Book cover: Bloomsbury Publishing


“I got my period when I was ten, and I’d been reading Judy Blume books for a while so I knew it was coming,” said Tanaïs. “And when it came, I wasn’t prepared for it anymore.” A 2011 American Association of University Women (AAUW) school survey shows that early development is the most common attribute of sexually harassed students, followed closely by perceived prettiness.

“You sort of feel alien in your own skin and ashamed for existing,” said another woman I interviewed. “Being a busty eleven-year-old was difficult,” said another. “My breasts were a burden to me. I felt ashamed of them because of the constant comments and attention they got from everyone of all ages.” “In my cultural milieu of Bangladeshi people living in America,” explains Tanaïs, “being light-skinned and slender and straight as a fucking arrow is beautiful . . . I knew very early on: I’m not a light-skinned, skinny, fuckin’ straight-as-an-arrow bitch. I’m not that person at all.” She goes on, “I had very thick Coke-bottle glasses, braces, hairy upper lip and legs, acne, and an adolescent, emerging voluptuous body—my face didn’t change until four or so years later.”

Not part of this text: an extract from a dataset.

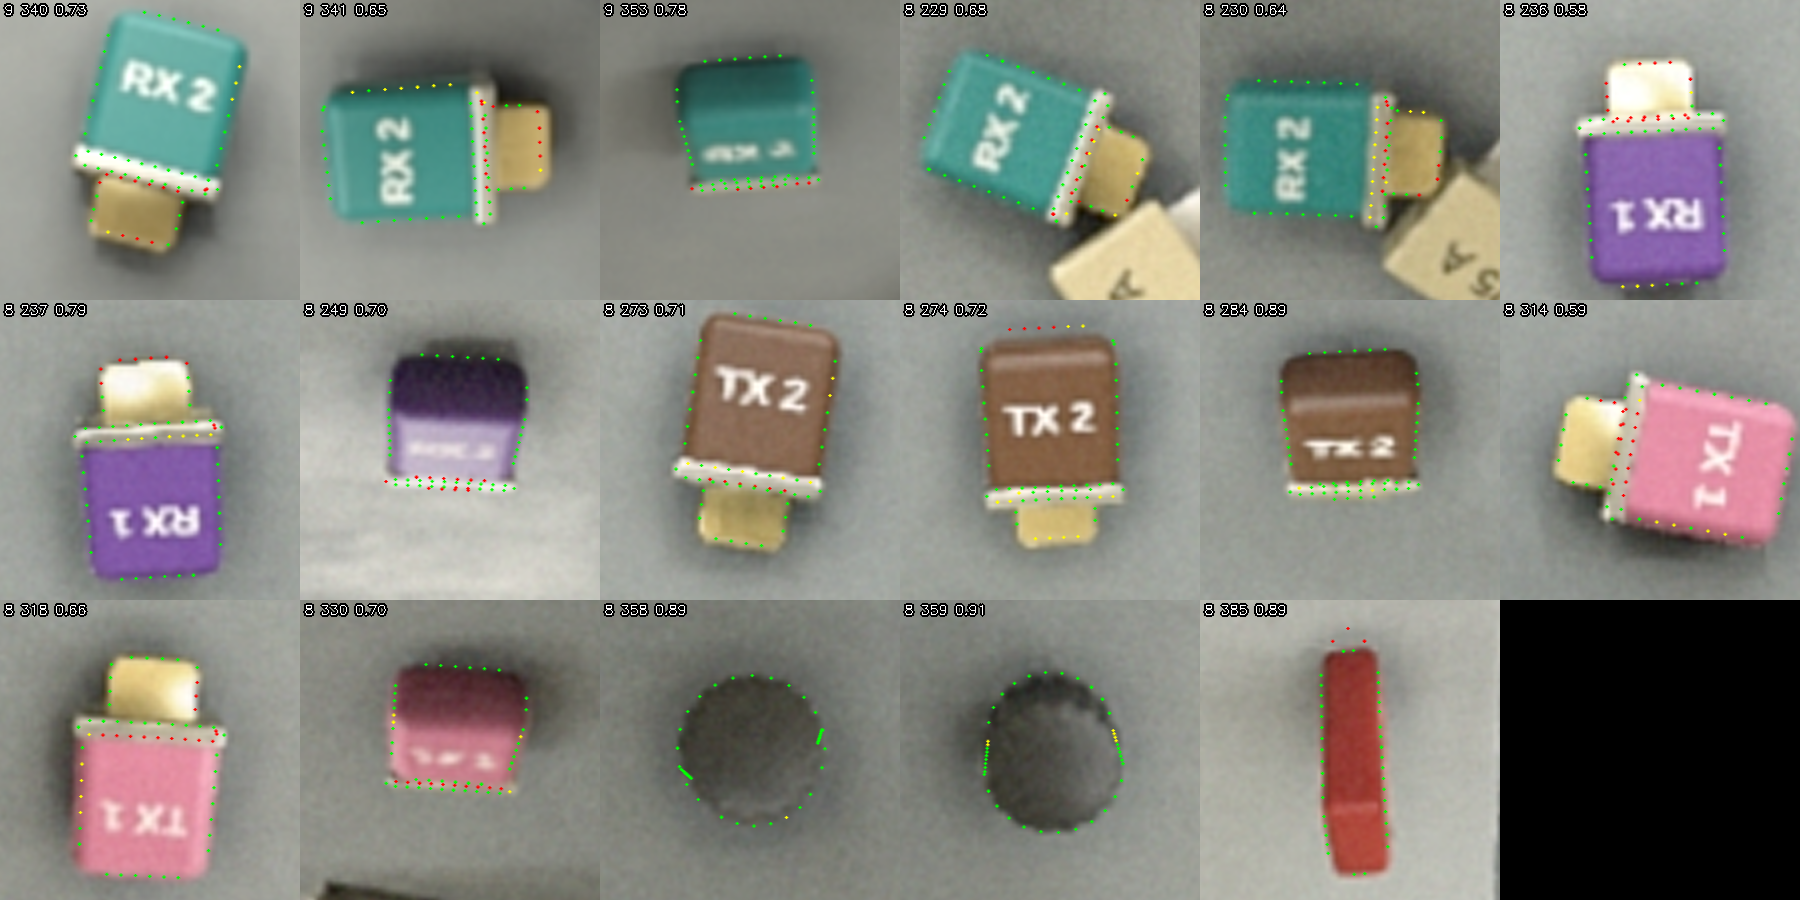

Most of the literature on this topic, including a 2009 Social Psychology Quarterly article, “The Double Standard and Adolescent Peer Acceptance,” finds that “the term ‘slut’ is typically applied by females to other females whose bodies or behaviors deviate from group norms. Exotic beauty or premature physical development may then be enough to threaten the status quo and result in a girl’s exclusion from female peer groups.”

“‘Shame’ is the word I keep coming back to,” Tanaïs, who is strikingly beautiful, continues. “The way that my body developed did make me feel shame in that space . . . I felt undesired by all, since South Asians were considered ugly and unfuckable, and I suspected a list circulating about the ugliest girls in middle school included me.” She adds, “In ’90s heroin-chic white hegemonic beauty standards America—without Black women and Bollywood (even with its light-skinnedness) I’m not sure I’d ever come to find my beauty.”

Leora Tanenbaum, the author of two books about slut-shaming, adds, “‘Slut’ serves as an all-purpose insult for any female outsider. All the social distinctions that make a teenage girl ‘other’ are collapsed into a sexual distinction.” I interviewed twenty-two women who’d experienced this kind of sexual harassment before writing this essay, and nearly all of them qualified during adolescence as some kind of “other,” whether it was a designation earned by race, body shape, economic class, gender presentation, or family background.

There was another way to be collapsed into a sexual distinction, though. Now I can see the perfect trap of it, how the solution to feeling disgusting would become the proof to all that I was.

It was the first real hot day of summer, the summer before I turned twelve, and we were watching boys play basketball in Kimmy’s driveway. There was Ty, a pretty-faced sixteen- year-old with tennis-ball biceps, and three of Kimmy’s brothers. My hair stuck to the back of my neck, and the cars were too hot to lean against. Down the potholed street, a mirage shimmered, a puddle of heat.

They were huge, these boys. They smelled of Old Spice and menthol cigarettes. There was anger pushing up inside them; I could hear it in their clipped voices, feel it in the sharpness of their gazes. Their bodies, even in graceful motion, were always fighting. Their limbs swung and flew, threads of sweat tumbling off them. They were louder when we watched. When they glanced at us, I shimmered like that mirage at the end of the street. Their attention quickened me, turned me into something lithe and bright—less body than flash of light. What a relief it was.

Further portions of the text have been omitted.